I stepped off a few paces to pee and Kenny went the other way. We met back at the packs and pulled out our sleeping bags. Put them down on the sand.

Kenny said, “Do you need anything else for dinner?”

I was hungry but I knew how little Kenny had for his twenty days up on the wall.

“No,” I said. “I’m good.”

“Yeah,” Kenny said. “Me too.”

I stayed awake. The stars filled like a glittering sandbar above us, suspended, the grains reflecting the lost heat of the day, mirroring the sand around our bags.

Sometimes I tried to count the stars in a small section of sky, a box between any four constellations. But not on a night like this. In the high dark, the stars procreated like white flies, their new young filling spaces, exponential sparkling.

I told stories to Kenny.

I was arrested two nights later.

• • •

“Can I give you a haircut?” McKenzie’s eyes glittered from the whiskey.

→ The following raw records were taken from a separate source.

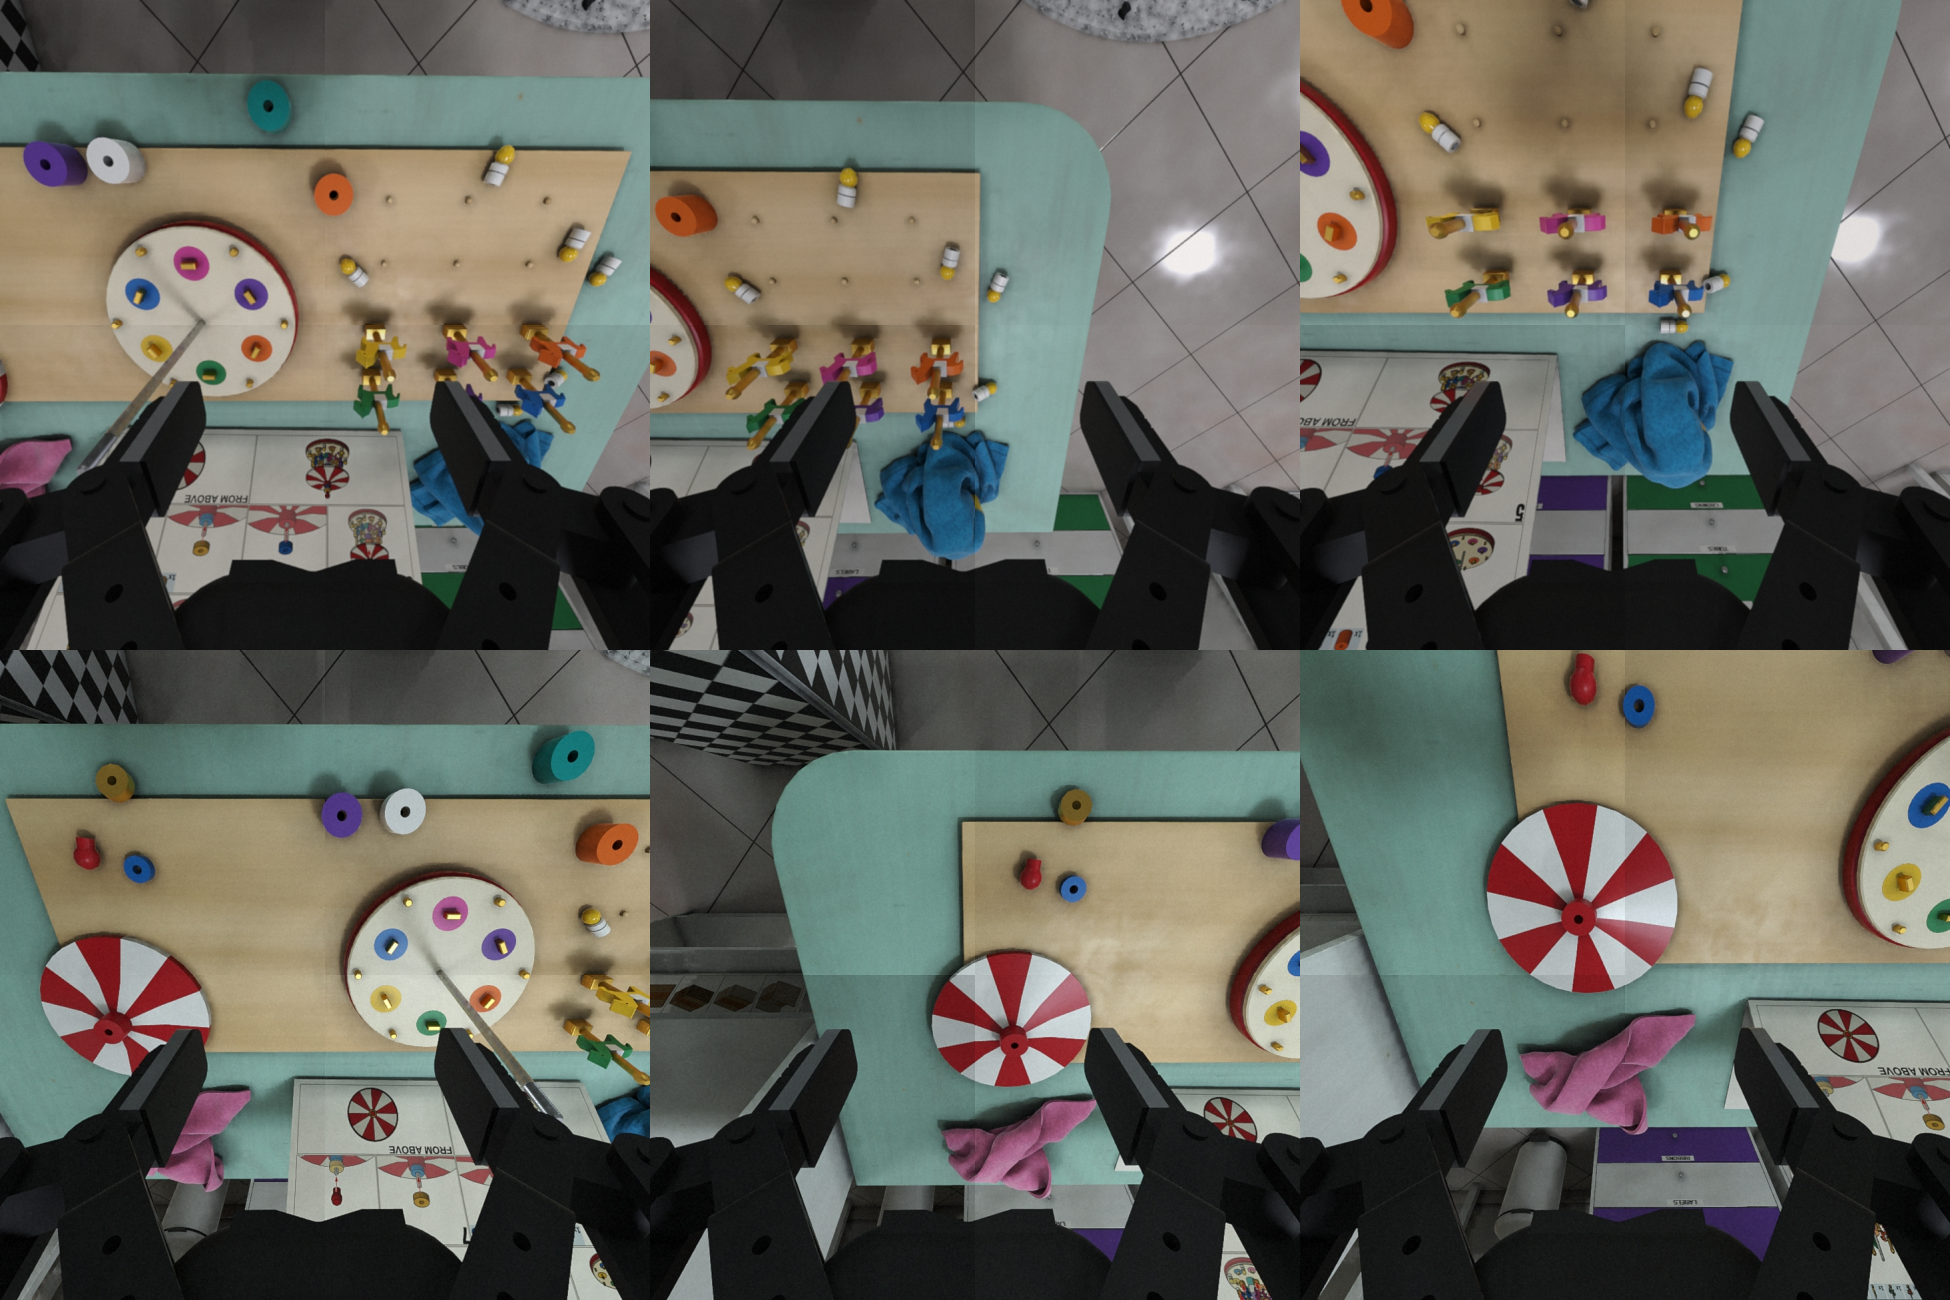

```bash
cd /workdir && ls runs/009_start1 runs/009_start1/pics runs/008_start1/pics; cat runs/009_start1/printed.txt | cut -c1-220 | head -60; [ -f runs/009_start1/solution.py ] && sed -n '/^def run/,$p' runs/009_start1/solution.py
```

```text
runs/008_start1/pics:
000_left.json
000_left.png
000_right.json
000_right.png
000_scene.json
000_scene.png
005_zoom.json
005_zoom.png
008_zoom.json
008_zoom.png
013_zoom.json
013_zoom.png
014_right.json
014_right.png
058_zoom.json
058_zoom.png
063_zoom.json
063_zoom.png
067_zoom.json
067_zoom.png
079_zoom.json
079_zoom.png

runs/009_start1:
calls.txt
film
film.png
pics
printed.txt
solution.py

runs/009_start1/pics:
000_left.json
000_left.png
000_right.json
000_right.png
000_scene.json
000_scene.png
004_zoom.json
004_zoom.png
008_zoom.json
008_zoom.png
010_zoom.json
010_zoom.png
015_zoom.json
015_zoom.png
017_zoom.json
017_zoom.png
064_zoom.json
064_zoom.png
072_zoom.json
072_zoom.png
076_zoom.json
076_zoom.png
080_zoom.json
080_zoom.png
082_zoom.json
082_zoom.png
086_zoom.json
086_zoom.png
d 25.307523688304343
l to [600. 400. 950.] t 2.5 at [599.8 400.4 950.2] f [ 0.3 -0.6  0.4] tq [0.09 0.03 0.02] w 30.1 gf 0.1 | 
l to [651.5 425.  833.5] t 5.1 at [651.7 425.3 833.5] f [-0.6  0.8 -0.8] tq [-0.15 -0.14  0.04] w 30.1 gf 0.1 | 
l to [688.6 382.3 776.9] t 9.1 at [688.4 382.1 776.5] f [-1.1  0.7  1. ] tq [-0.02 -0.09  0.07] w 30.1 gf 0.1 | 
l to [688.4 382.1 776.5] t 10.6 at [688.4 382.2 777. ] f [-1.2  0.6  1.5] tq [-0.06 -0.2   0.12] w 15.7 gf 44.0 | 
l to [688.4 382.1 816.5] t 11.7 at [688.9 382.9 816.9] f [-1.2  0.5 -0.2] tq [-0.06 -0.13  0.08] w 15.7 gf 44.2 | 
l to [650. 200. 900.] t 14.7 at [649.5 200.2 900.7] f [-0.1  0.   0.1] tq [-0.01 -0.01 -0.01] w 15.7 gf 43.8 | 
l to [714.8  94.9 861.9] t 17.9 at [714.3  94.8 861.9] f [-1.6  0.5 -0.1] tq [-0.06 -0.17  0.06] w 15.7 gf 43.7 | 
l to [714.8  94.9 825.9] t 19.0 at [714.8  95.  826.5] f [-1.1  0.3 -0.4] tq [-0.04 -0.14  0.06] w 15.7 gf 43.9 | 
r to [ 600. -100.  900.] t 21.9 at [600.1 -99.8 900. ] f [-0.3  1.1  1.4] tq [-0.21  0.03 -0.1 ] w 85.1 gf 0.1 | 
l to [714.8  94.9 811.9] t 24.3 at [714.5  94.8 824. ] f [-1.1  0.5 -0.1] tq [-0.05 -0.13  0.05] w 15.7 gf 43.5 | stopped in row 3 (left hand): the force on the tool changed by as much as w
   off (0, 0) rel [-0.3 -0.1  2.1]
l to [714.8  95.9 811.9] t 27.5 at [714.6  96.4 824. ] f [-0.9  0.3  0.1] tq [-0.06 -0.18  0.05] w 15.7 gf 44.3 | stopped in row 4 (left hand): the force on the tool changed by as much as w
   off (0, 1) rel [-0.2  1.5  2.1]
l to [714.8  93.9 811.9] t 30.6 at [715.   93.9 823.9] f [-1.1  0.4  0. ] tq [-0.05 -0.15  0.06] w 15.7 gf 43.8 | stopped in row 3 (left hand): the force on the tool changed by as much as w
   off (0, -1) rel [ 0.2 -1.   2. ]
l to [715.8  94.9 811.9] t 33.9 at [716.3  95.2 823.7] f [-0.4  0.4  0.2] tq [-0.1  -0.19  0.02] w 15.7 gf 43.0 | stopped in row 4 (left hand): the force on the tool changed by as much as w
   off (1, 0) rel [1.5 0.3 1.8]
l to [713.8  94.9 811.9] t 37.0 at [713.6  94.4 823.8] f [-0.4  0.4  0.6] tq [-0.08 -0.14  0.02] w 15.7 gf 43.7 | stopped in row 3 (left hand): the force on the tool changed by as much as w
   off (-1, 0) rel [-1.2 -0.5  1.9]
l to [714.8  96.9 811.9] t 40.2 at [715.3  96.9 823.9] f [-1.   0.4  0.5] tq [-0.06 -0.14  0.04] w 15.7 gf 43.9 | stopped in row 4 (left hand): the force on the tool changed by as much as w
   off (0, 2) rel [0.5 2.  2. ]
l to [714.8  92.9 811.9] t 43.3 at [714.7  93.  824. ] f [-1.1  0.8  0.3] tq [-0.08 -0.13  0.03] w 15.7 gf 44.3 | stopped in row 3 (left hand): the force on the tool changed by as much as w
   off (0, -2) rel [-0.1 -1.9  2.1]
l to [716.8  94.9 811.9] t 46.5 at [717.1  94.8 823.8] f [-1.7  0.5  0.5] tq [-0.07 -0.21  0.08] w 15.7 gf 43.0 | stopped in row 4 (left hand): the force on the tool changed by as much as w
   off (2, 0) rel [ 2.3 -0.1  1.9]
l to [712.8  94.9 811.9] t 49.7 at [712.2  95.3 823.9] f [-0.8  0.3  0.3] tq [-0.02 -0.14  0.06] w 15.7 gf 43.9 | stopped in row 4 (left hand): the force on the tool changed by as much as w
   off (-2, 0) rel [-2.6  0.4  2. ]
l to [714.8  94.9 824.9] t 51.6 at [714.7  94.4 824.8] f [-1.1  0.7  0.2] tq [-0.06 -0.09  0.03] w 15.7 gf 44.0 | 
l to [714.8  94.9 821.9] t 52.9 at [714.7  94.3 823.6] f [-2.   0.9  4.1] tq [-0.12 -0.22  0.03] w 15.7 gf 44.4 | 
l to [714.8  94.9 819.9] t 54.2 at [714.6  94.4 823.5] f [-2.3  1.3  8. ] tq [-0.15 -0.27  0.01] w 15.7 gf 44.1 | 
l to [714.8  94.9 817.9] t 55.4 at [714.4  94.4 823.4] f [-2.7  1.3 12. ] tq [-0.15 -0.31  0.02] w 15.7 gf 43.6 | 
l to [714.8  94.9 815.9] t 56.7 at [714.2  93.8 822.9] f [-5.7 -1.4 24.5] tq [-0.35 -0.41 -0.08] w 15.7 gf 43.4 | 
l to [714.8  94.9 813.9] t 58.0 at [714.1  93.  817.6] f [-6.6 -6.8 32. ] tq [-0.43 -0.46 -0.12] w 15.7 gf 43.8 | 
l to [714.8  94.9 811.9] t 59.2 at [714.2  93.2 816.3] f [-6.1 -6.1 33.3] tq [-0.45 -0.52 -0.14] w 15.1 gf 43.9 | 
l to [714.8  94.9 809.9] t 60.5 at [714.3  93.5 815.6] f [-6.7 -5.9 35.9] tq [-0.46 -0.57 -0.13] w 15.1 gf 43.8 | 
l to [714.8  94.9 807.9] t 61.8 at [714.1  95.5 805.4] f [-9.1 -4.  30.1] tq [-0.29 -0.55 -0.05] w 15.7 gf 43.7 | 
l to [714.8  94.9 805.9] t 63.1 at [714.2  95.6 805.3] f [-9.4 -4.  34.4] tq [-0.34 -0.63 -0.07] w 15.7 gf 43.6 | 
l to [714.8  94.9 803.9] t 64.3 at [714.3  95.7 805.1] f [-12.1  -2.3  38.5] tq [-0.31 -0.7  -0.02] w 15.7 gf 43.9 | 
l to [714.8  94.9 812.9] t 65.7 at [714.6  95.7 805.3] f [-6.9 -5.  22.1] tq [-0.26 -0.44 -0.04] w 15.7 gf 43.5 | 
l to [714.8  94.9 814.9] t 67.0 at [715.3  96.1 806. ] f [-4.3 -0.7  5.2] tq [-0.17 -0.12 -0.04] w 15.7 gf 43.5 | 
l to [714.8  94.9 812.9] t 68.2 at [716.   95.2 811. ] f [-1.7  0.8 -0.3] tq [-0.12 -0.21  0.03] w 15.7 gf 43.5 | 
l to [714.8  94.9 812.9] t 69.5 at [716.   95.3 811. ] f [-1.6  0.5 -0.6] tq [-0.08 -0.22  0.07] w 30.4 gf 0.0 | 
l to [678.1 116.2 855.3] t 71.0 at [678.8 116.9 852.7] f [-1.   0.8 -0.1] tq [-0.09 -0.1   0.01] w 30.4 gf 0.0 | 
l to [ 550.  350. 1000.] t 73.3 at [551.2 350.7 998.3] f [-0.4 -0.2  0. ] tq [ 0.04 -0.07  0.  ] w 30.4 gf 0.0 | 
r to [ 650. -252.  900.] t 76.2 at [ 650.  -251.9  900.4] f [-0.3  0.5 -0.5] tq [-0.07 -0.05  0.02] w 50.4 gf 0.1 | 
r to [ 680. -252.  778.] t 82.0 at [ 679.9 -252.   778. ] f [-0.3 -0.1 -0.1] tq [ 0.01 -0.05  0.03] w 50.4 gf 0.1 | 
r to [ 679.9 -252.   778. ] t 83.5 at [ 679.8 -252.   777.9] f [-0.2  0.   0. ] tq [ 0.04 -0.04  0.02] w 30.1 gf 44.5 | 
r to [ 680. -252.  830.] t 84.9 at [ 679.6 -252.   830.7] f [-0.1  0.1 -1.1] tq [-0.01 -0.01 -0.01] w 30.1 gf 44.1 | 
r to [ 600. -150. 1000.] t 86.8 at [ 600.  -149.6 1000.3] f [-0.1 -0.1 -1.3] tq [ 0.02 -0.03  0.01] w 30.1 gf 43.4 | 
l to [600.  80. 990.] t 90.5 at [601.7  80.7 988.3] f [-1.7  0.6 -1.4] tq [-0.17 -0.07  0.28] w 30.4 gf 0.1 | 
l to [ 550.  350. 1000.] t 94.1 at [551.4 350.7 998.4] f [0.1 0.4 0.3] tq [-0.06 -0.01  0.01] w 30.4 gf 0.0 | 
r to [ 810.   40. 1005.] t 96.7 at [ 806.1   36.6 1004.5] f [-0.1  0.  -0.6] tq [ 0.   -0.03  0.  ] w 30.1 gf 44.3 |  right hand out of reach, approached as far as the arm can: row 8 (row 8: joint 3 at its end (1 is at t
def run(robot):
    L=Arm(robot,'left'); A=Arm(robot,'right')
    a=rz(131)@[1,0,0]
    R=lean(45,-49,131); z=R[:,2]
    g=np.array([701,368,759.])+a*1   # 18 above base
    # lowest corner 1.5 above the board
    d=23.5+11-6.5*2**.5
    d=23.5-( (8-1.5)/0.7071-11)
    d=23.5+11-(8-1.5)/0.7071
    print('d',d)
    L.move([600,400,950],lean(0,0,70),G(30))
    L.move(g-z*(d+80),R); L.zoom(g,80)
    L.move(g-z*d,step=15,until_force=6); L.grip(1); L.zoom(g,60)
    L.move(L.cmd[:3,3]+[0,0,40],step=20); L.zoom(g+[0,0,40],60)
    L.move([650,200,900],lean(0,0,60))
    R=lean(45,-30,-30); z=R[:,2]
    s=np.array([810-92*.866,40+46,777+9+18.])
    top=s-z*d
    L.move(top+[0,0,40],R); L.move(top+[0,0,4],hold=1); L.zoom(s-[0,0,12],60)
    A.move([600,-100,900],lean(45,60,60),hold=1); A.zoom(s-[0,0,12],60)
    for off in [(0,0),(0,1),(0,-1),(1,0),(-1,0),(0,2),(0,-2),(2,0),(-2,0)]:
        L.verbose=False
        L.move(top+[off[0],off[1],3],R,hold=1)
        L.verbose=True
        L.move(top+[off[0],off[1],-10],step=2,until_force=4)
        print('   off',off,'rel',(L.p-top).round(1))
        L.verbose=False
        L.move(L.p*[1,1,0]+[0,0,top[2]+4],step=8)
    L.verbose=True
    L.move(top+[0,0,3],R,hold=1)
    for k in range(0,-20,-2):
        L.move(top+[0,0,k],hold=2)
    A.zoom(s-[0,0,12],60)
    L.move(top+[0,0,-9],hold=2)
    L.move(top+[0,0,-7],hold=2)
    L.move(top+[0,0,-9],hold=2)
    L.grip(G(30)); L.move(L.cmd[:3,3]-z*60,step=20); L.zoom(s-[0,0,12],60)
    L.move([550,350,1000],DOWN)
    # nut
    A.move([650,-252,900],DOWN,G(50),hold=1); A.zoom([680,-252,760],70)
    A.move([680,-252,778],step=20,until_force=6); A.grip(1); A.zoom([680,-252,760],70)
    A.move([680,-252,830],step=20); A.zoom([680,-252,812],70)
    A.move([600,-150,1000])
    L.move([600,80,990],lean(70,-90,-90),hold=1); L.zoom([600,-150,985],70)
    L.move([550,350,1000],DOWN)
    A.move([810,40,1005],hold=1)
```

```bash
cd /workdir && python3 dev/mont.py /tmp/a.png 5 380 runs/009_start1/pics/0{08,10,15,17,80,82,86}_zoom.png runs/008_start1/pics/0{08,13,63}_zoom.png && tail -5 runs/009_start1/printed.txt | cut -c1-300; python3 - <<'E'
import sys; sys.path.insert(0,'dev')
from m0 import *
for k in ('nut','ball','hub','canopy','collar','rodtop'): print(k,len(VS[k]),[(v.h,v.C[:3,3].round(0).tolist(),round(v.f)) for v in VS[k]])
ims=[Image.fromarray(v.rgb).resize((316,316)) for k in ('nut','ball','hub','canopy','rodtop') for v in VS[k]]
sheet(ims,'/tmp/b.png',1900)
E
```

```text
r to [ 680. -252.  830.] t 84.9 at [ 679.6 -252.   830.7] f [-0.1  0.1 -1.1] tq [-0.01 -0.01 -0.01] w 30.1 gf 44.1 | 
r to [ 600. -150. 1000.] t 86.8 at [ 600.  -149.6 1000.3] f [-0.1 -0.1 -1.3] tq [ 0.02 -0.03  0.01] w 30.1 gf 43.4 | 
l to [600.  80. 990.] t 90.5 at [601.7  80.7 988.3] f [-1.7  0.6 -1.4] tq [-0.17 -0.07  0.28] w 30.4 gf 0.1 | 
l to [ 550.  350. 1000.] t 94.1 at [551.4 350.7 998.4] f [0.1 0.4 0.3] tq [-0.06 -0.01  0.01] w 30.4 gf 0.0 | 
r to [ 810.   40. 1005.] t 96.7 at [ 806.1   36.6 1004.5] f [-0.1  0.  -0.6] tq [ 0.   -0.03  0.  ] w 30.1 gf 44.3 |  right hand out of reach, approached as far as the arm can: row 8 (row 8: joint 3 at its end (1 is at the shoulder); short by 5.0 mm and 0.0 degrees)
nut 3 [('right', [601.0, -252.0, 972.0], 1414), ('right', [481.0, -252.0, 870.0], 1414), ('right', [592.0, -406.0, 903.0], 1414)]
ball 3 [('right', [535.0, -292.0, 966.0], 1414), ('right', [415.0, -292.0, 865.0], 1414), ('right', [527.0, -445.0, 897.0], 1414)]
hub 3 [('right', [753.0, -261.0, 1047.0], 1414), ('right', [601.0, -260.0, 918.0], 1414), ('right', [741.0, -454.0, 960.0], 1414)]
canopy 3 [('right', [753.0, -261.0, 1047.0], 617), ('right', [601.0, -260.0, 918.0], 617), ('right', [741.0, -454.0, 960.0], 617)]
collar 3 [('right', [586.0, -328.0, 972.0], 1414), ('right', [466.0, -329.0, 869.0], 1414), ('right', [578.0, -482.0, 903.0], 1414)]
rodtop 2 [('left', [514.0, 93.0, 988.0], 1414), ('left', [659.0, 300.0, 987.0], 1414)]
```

My nervous system surged. I took a sip from her plastic cup. We’d been drinking all evening.

“Please?” she said.

It was one of the things I’d never done. My mother’s voice about the man at the car. A boy set apart for the Valley. Uncut.

I said, “Okay.” Sipped from that cup.

She said, “You’ll look so good with short hair.”

I put a towel over my shoulders like a blanket. My fingers tingled as the scissors touched my scalp. I felt the weakness. My arms numb up to my elbows.

• • •

I rolled over in bed and saw the outline of McKenzie’s shoulder. I couldn’t go back to sleep.

I sat on the edge of the bed looking at my hands in the faint light of the moon through the window shades. I opened and closed my fingers. After a while, I slid back underneath the covers. Then I fell asleep again.

McKenzie must have snuck out to go for a run or to get orange juice for one of her quick morning workouts. I was alone when the door rattled. McKenzie lurched through the door.

“Tenaya,” she said, “the FBI’s coming. Quick! Quick!”

I sat up. “What?”

But they were already at the door. Pounding.

McKenzie said, “Just a minute.” She put one finger to her lips and pointed to the bathroom with the other.

I ducked in. Locked the door behind me. But there was no way out. No window in there.